L’endpoint primario era il tasso di filtrazione glomerulare (GFR). Alla fine dello studio sono stati misurati la clearence con inulina e acido para-aminoippurico, escrezione del sodio tubulare, pressione ambulatoriale, rigidità arteriosa, variabilità della frequenza cardiaca, monitoraggio (non invasivo) della gittata cardiaca, biochimica standard su plasma e urine, marcatori del sistema renina-angiotensina-aldosterone e dello stress ossidativo renale.
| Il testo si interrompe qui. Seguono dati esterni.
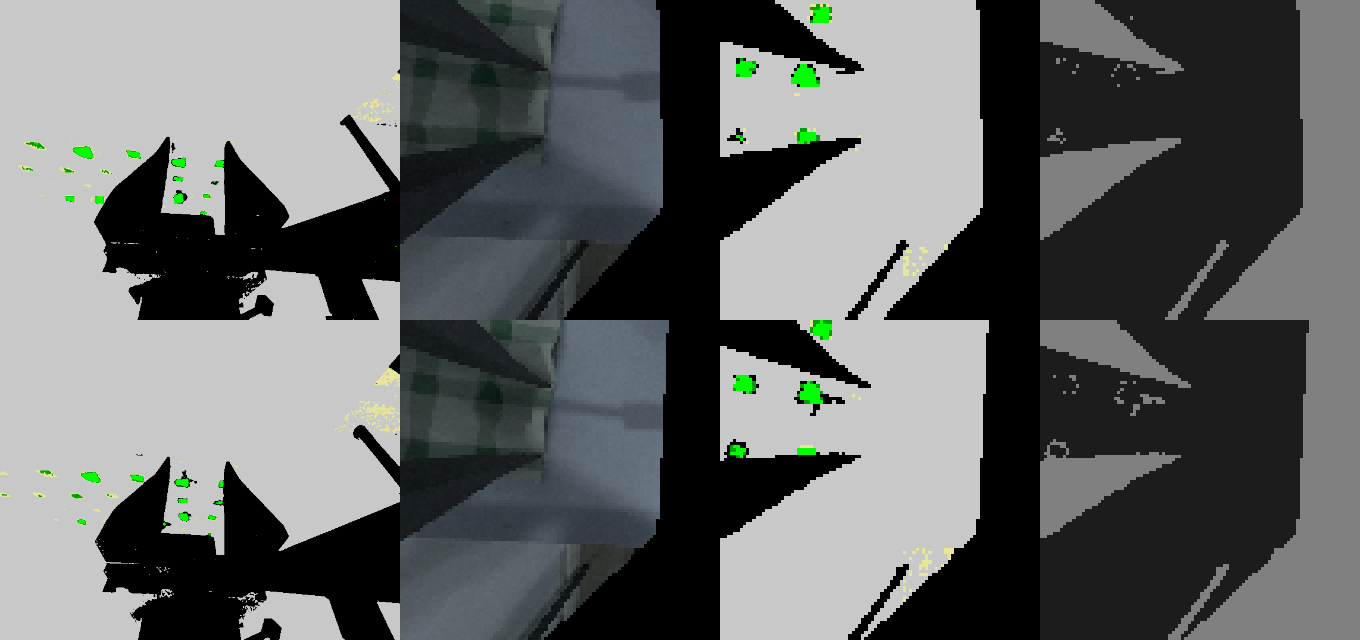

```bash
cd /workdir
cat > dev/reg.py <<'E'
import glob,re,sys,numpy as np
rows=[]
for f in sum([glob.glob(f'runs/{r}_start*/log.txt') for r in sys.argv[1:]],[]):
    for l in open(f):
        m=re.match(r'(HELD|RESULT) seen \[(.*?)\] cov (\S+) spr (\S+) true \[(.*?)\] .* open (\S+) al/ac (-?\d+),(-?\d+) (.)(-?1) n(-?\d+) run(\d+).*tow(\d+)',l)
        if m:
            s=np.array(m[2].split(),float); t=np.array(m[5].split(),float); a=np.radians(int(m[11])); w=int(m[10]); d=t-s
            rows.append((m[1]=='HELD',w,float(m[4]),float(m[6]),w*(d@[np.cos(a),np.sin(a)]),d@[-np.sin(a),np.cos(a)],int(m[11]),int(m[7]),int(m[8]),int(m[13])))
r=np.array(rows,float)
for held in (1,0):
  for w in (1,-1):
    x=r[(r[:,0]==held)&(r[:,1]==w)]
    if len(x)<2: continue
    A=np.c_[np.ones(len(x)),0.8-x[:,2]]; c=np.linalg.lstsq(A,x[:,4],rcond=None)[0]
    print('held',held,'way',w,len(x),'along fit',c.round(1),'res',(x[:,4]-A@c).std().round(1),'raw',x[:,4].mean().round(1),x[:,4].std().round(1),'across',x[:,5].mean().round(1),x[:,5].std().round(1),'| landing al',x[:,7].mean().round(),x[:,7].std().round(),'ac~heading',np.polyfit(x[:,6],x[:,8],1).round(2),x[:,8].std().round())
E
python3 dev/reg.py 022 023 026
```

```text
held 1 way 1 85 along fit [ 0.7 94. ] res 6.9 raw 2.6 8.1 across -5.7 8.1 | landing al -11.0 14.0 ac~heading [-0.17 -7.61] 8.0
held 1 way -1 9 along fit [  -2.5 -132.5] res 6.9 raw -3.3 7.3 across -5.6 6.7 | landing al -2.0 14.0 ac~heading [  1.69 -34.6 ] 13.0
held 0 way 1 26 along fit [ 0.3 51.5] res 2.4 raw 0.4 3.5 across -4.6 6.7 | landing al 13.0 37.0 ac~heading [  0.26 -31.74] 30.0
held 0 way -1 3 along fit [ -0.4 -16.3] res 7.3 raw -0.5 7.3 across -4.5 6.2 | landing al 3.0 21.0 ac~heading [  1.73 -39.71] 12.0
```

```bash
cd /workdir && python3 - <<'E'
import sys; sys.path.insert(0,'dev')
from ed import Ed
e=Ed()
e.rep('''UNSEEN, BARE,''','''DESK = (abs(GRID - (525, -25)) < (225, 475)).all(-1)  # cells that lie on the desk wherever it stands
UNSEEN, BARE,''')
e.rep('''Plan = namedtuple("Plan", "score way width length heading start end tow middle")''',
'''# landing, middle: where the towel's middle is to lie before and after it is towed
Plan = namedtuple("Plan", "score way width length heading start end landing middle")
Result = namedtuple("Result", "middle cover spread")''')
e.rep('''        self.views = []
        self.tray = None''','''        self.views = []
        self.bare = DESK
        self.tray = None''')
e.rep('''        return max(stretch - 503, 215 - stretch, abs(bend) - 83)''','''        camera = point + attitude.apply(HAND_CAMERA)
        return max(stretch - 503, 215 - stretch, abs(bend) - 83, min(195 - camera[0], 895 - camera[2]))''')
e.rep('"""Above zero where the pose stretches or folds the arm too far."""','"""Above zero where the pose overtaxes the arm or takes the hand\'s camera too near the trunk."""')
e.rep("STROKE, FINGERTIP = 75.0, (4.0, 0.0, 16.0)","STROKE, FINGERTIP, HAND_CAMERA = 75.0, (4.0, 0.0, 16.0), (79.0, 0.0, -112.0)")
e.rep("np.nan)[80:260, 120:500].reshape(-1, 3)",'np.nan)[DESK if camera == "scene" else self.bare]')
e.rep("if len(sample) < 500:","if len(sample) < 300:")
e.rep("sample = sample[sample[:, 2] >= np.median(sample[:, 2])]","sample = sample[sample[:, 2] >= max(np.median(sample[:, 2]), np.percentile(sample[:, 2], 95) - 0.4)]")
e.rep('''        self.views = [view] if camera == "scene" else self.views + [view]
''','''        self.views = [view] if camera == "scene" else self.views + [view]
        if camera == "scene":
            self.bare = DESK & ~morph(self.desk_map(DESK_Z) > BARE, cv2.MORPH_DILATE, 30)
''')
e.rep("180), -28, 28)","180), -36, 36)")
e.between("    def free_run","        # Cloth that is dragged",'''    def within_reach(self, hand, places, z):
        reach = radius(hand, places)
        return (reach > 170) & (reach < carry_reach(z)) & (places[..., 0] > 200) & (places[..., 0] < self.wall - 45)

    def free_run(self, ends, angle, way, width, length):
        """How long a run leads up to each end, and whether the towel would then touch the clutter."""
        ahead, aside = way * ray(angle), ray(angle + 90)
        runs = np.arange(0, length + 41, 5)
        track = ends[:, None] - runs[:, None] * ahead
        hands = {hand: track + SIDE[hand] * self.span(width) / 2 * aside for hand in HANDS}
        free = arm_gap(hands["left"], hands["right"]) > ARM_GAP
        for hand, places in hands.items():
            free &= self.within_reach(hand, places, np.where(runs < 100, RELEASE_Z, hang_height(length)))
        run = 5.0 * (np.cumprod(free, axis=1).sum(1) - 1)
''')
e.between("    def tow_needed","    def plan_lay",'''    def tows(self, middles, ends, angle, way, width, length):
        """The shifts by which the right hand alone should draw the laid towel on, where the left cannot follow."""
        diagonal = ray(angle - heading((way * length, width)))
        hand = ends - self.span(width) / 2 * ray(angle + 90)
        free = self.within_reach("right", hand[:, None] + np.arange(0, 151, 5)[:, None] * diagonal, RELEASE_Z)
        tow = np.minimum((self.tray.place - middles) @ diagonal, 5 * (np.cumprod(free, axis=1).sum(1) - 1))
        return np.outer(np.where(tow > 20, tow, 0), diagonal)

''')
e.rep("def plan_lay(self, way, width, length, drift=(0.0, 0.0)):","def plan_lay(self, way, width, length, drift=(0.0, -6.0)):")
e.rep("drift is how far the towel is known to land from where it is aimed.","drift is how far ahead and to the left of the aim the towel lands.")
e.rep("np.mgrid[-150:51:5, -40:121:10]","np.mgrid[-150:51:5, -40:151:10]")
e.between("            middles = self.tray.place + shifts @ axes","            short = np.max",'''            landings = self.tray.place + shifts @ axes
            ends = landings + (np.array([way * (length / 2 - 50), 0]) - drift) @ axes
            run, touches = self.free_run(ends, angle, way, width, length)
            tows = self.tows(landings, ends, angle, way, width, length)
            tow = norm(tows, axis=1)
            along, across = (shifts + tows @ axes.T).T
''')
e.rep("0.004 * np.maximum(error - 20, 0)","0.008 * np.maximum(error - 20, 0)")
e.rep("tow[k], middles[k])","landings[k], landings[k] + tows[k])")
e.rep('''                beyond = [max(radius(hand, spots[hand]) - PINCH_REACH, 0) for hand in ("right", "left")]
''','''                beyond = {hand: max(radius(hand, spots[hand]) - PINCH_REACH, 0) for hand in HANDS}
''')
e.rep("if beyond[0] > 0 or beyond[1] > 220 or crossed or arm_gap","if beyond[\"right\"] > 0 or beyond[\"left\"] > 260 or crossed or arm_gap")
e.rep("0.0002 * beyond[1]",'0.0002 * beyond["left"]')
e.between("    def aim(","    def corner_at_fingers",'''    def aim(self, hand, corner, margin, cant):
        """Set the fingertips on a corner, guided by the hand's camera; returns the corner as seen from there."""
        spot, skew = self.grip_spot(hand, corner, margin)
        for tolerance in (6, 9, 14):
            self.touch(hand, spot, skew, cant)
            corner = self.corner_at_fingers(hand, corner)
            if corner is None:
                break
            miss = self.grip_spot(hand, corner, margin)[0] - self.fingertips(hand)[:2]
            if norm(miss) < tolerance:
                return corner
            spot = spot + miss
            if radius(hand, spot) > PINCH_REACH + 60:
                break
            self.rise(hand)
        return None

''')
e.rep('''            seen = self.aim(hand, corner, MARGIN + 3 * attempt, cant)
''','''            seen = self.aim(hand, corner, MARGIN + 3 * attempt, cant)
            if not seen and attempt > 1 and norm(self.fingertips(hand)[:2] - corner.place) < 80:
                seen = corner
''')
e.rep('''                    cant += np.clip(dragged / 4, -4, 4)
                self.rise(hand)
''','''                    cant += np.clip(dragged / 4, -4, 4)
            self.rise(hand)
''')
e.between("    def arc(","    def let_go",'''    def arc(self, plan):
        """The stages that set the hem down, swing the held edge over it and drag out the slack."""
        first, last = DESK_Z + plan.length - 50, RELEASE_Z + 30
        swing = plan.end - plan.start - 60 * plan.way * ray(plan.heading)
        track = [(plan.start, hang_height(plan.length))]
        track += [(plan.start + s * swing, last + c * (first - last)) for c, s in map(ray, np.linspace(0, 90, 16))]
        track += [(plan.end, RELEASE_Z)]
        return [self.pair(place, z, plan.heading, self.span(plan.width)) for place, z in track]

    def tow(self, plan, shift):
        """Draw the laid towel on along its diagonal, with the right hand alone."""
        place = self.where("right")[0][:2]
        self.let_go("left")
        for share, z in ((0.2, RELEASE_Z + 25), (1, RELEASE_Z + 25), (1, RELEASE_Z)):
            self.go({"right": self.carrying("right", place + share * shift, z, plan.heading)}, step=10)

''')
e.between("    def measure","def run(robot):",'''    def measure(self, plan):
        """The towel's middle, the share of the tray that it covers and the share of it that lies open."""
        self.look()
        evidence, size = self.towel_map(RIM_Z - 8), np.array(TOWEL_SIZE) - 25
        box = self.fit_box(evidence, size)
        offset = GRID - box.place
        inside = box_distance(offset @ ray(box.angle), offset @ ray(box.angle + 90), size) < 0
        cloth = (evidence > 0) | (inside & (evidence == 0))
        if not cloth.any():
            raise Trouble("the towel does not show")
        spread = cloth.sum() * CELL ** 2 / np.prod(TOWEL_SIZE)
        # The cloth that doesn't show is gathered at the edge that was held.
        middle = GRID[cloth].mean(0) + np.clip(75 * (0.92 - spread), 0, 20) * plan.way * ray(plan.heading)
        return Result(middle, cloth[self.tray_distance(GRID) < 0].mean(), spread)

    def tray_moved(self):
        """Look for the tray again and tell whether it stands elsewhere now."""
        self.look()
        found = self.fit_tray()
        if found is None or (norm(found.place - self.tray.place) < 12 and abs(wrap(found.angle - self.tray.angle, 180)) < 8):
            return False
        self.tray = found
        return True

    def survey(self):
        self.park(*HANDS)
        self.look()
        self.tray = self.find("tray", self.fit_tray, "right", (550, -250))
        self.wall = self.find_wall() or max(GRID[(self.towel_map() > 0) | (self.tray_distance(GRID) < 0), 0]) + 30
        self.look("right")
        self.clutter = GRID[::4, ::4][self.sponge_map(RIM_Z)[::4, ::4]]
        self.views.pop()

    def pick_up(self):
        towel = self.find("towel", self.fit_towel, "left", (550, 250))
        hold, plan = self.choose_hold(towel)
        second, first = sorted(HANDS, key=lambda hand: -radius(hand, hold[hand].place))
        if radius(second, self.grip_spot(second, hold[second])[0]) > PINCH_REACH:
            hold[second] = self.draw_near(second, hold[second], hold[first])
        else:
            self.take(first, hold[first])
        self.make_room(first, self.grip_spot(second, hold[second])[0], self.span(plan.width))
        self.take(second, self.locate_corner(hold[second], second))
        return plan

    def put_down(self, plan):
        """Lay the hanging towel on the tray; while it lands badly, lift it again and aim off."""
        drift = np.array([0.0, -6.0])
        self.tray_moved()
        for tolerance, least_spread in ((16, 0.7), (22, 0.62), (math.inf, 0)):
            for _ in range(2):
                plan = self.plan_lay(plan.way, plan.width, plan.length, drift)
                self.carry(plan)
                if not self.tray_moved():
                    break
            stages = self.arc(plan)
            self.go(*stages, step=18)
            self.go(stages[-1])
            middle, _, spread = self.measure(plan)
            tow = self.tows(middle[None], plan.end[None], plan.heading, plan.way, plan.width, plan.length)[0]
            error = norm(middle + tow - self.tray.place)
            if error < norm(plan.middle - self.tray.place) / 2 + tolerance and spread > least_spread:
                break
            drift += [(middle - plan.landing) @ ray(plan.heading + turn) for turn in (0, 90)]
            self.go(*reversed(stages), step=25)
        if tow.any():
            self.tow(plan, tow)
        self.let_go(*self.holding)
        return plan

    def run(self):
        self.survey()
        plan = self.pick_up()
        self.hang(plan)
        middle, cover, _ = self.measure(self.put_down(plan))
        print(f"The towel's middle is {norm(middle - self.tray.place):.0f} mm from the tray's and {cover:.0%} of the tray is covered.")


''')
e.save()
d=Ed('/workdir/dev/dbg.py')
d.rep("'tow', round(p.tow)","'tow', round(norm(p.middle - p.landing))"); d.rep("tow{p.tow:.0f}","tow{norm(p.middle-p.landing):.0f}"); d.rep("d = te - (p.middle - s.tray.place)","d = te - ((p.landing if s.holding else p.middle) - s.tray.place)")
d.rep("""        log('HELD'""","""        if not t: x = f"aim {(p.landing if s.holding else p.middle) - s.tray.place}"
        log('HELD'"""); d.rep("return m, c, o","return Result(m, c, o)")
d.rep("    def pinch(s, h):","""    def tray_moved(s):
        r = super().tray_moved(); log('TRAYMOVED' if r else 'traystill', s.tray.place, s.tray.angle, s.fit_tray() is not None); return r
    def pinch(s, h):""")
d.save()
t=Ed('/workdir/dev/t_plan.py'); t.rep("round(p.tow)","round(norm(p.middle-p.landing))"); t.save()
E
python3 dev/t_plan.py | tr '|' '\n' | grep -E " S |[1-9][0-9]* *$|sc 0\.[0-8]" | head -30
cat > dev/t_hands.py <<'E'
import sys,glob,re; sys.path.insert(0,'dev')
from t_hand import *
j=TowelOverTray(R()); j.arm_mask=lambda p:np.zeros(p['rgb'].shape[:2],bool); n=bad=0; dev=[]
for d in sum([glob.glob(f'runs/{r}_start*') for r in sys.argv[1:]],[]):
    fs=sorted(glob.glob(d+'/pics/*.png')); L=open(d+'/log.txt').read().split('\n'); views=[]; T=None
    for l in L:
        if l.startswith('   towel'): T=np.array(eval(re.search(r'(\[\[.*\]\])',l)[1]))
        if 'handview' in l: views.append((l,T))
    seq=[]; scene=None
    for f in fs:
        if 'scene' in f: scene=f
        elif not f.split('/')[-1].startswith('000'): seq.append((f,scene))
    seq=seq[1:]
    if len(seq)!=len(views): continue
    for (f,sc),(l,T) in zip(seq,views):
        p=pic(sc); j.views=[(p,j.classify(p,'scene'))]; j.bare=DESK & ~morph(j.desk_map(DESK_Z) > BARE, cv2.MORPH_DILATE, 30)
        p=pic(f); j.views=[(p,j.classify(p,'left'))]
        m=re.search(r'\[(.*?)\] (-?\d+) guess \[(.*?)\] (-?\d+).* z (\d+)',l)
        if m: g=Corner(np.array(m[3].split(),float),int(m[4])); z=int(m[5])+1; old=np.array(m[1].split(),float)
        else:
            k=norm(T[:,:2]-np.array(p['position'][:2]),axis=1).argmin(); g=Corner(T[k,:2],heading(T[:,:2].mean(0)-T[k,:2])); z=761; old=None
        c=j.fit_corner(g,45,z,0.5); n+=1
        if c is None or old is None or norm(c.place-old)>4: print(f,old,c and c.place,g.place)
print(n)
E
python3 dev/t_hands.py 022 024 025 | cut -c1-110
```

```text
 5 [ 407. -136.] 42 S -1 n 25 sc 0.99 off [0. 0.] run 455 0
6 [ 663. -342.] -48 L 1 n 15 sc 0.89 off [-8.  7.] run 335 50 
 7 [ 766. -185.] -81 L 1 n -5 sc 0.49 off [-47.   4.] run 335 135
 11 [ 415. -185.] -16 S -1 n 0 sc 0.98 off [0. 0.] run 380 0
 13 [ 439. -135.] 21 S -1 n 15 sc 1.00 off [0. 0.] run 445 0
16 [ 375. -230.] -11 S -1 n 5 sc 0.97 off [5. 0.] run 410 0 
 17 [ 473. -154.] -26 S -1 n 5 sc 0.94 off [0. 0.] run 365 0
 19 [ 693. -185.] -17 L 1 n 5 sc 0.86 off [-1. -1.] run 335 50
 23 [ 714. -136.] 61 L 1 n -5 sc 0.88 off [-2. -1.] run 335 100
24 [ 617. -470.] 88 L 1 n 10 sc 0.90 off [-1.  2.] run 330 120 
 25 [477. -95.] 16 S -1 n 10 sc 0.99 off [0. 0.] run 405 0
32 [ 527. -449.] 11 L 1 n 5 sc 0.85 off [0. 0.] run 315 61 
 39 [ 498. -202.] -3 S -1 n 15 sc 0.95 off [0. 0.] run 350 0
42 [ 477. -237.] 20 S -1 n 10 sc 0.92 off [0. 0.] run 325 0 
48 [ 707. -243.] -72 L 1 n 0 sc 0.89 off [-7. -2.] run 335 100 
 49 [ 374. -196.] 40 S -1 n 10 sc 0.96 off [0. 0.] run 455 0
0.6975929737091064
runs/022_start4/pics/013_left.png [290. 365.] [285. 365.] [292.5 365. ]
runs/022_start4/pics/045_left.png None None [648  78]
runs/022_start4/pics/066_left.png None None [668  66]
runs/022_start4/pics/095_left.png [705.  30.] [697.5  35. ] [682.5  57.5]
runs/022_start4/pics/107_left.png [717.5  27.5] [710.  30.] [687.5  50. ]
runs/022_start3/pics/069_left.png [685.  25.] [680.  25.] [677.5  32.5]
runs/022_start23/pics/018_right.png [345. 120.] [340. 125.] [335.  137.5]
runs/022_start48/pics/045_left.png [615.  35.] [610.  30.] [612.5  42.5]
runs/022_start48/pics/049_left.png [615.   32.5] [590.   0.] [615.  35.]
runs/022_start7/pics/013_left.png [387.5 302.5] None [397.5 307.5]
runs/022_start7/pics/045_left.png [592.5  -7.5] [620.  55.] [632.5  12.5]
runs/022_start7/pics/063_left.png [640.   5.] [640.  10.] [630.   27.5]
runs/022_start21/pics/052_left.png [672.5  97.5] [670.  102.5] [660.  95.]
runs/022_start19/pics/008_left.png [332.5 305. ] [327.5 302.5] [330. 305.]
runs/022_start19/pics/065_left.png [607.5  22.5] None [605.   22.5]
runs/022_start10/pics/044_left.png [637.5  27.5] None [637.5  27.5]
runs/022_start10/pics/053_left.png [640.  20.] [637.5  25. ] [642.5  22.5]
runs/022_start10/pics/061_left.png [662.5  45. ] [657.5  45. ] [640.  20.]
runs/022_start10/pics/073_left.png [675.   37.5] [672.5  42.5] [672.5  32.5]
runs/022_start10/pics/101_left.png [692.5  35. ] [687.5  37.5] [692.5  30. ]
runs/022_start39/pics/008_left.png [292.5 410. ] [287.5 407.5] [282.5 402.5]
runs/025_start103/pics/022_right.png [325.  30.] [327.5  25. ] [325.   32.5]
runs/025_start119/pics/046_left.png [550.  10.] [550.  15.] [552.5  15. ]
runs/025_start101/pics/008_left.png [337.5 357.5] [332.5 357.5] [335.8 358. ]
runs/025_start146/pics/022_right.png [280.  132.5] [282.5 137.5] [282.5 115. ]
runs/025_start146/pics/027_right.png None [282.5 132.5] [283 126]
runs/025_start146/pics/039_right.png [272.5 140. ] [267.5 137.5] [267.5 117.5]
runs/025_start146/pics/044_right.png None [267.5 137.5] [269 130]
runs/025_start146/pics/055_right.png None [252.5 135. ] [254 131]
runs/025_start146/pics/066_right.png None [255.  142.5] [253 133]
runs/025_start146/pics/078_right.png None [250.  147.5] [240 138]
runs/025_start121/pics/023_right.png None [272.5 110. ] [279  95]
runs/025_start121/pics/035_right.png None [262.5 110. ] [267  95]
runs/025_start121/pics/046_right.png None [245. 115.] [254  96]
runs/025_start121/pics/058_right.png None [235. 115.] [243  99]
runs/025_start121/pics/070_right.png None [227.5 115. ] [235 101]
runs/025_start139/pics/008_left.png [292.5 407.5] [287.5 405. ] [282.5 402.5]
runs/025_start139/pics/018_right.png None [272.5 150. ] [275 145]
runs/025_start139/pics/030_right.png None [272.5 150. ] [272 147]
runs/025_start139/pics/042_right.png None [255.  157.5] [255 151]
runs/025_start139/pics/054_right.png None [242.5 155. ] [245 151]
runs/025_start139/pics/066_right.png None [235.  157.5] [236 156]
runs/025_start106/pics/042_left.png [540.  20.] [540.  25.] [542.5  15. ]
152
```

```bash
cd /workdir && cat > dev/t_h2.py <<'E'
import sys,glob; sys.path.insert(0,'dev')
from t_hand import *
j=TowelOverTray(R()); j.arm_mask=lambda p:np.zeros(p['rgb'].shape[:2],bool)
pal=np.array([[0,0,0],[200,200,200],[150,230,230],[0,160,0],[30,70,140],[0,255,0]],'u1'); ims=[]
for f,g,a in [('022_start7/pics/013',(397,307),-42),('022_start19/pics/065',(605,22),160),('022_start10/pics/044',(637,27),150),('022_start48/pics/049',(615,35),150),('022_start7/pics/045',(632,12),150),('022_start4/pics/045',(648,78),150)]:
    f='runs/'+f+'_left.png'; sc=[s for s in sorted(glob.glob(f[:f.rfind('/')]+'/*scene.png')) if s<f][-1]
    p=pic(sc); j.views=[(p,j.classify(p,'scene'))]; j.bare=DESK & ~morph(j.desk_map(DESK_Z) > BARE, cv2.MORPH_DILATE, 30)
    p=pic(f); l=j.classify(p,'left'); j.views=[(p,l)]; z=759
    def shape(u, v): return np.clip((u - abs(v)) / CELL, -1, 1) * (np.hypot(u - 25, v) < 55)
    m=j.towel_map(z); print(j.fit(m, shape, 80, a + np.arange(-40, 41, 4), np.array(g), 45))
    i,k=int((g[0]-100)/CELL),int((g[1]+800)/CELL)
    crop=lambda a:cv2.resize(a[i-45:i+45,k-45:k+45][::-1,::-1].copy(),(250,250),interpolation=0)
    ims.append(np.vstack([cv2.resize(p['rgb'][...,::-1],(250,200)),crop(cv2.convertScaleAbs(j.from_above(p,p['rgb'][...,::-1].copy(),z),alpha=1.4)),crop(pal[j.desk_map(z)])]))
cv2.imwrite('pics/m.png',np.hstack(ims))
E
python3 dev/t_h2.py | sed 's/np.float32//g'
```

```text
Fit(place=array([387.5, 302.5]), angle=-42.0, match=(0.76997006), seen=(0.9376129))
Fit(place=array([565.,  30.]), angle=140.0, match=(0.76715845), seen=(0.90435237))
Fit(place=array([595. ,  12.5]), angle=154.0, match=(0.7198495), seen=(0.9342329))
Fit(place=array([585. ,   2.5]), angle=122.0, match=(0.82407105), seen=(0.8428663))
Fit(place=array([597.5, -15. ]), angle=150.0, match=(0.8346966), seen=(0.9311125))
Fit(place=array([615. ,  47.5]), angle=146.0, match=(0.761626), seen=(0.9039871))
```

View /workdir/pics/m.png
Il trattamento in associazione di empagliflozin + ramipril ha determinato una riduzione significativa (p = 0,0061) del GFR rispetto al trattamento con placebo in assenza di modifiche del flusso plasmatico renale. La diminuzione della GFR è stata accompagnata da una riduzione del tasso di riassorbimento assoluto di liquidi prossimale (p = 0,0092) e da una riduzione del tasso assoluto di riassorbimento di sodio prossimale (p = 0,0056); inoltre, ha prodotto effetti additivi di riduzione della pressione sanguigna sistolica (p = 0,0112) e diastolica (p = 0,0032). Ancora: l’aggiunta di empagliflozin ha comportato una soppressione dei marcatori dello stress ossidativo intrarenale e un calo della resistenza periferica totale, ma non ha determinato variazioni significative della rigidità arteriosa, variabilità della frequenza cardiaca o gittata cardiaca.
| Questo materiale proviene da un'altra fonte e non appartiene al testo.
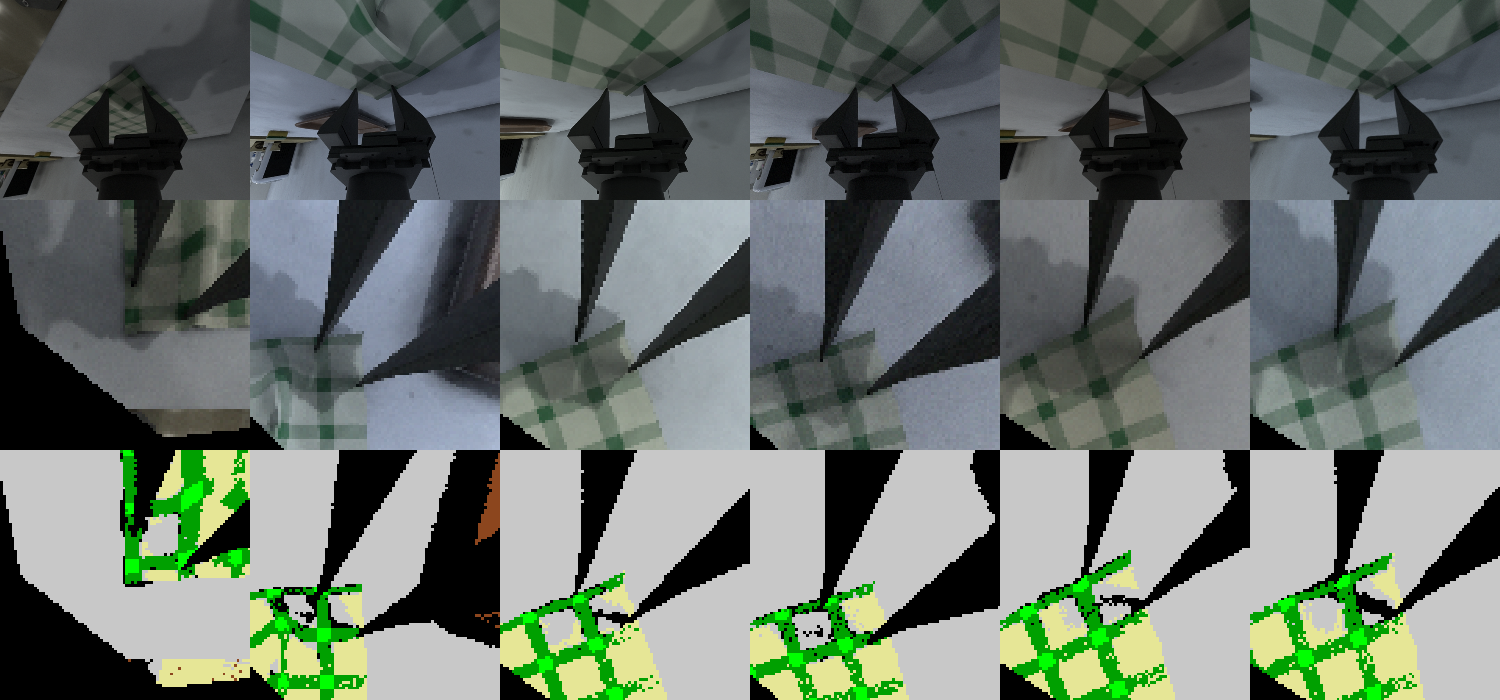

Gli autori hanno concluso che la combinazione di SGLT2i e ACE-inibitore è coerente con un profilo fisiologico protettivo, caratterizzato dall’abbassamento della pressione intraglomerulare e del relativo rischio cardiorenale. Gli stessi hanno poi sottolineato come tali risultati siano in qualche modo coerenti con altri studi che includevano solo diabetici tipo 2 o malattie renali non diabetiche.

Lo studio ha comunque diversi limiti, come la scarsa popolazione arruolata, la mancanza di pazienti con iperfiltrazione e – infine – l’impossibilità – concreta in molti paesi – di poter prescrivere gli SGLT2i in pazienti con diabete tipo 1.